The personal growth I have made in myself, my relationships, my career, with life has been transforming for me.
Time is ticking for me, I am in my 40’s and I only live once. I have so much to do before my end comes and the only way to do that is by challenging the fears that created the lifestyle I chose to live in my addiction. I have control over my choices, good, bad, and even the choice to make no decision is included.
For me I began by challenging my internal feelings that I created for myself. When someone was mad at me, I felt unloved, but in reality… If I smash someone’s favorite dish for example, they have a right to be mad at me. It doesn’t mean that they don’t love me. Doing this is a therapy technique called the ABC’s of CBT. It’s a good tool to learn, and you can YouTube it if it’s of interest.
Thank you @ShyBert and @anon68572606. I appreciate all of the kind words. Taking it one day at a time.

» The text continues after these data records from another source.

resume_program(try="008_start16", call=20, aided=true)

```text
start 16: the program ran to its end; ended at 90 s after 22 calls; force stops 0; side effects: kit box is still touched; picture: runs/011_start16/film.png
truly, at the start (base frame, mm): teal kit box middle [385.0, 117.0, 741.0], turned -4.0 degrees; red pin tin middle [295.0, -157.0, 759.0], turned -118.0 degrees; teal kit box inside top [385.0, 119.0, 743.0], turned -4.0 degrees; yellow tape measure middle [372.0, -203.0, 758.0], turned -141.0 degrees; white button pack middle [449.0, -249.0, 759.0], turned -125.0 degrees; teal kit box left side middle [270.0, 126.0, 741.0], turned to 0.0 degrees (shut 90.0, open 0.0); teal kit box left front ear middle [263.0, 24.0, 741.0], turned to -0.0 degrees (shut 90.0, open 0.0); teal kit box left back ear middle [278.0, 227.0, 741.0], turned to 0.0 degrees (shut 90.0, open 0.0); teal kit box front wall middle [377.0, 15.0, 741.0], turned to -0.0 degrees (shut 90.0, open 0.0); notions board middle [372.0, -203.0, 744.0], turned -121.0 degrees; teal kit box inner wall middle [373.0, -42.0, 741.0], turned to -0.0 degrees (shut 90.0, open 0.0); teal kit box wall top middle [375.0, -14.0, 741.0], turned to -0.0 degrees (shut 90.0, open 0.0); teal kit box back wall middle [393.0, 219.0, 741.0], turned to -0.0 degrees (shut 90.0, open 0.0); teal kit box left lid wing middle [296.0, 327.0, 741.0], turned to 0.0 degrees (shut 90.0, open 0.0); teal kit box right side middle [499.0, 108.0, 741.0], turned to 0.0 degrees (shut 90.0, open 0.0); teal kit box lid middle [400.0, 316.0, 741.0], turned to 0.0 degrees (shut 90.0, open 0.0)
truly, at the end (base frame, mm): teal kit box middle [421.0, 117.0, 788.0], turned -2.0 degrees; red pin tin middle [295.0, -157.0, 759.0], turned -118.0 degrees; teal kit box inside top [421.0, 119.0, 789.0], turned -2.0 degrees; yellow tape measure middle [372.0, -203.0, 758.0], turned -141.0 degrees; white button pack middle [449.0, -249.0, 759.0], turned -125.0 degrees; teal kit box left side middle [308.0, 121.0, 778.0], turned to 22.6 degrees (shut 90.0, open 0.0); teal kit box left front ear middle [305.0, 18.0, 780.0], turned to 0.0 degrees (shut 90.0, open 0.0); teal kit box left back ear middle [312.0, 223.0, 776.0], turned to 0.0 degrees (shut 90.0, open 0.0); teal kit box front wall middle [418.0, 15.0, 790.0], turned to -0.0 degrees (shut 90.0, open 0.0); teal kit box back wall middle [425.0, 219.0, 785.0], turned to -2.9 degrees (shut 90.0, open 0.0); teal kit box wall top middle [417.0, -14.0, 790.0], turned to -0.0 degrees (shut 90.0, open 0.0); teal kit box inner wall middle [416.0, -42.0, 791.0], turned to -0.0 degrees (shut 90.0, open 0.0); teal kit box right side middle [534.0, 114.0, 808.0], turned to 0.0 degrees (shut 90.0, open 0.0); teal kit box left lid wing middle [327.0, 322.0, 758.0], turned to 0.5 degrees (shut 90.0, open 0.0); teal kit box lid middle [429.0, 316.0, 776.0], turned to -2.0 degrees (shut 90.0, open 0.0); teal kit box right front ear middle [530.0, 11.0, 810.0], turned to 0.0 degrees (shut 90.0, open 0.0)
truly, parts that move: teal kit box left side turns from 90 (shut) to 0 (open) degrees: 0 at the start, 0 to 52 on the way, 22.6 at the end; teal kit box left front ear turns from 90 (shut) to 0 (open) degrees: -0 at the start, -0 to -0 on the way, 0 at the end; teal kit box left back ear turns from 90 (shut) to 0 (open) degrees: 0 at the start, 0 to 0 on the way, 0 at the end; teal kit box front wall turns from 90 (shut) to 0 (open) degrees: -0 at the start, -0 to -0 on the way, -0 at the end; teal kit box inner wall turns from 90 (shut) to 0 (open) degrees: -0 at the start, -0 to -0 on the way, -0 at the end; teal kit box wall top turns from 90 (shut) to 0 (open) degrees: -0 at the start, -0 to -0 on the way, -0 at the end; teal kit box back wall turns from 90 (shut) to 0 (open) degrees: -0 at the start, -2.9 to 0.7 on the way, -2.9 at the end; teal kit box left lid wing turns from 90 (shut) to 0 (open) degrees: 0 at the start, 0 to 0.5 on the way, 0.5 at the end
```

I’ve realized there are several factors that are contributing to the crying spells and I’m trying to get a hold of them. Thank you for the support on a dark day
I must first love myself before others can truly love who I am.
It’s okay to be sad, or any other feeling you are experiencing. Feelings are a natural thing to experience, even when they’re scarier then anything we’ve ever experienced before.
Do you practice any sort of mindfulness or meditation to self regulate the emotions?